Poland on Tuesday came a step closer to holding a presidential election, delayed by the coronavirus pandemic, as parliament adopted rules allowing both postal and conventional voting in a ballot expected later this month.
Incumbent President Andrzej Duda, long considered the hands-down election frontrunner, appeared this week to be losing support as the economic hardship triggered by the coronavirus lockdown began to bite.
Backed by the governing right-wing Law and Justice (PiS) party, Duda could even lose to liberal candidate and current Warsaw mayor Rafal Trzaskowski, according to the latest opinion polls.
Duda signed the new voting rules into law within hours of their adoption by parliament, a tweet by presidential spokesman Blazej Spychalski confirmed late Tuesday.
The election had originally been scheduled for May 10 but was pushed back at the last minute by powerful PiS leader Jaroslaw Kaczynski amid a political crisis set off by the pandemic.
Kaczynski has since said he wants the ballot held on June 28th.
Parliament speaker Elzbieta Witek, a PiS party member, is expected to call the election in the coming days.

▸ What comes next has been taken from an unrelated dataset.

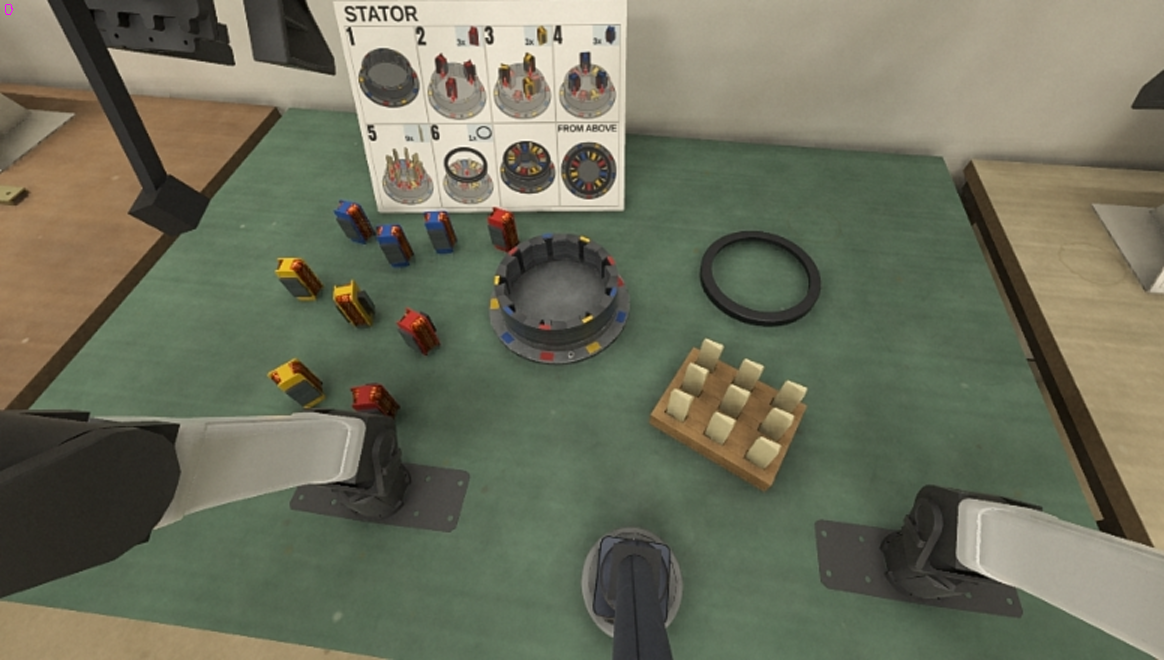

The PiS government and the liberal opposition spent weeks in a stalemate over how to proceed with the ballot, which had been mired in issues ranging from health and practical concerns to constitutional and democracy questions.
The election crisis came within the broader context of long-standing EU concerns about democratic standards in Poland.
The European Commission has launched four infringement procedures against PiS-authored judicial reforms, which it says test democracy and the rule of law by undermining judicial independence.
Poland, a country of 38 million people, has recorded 24,395 confirmed cases of coronavirus, including 1,092 deaths, according to official data.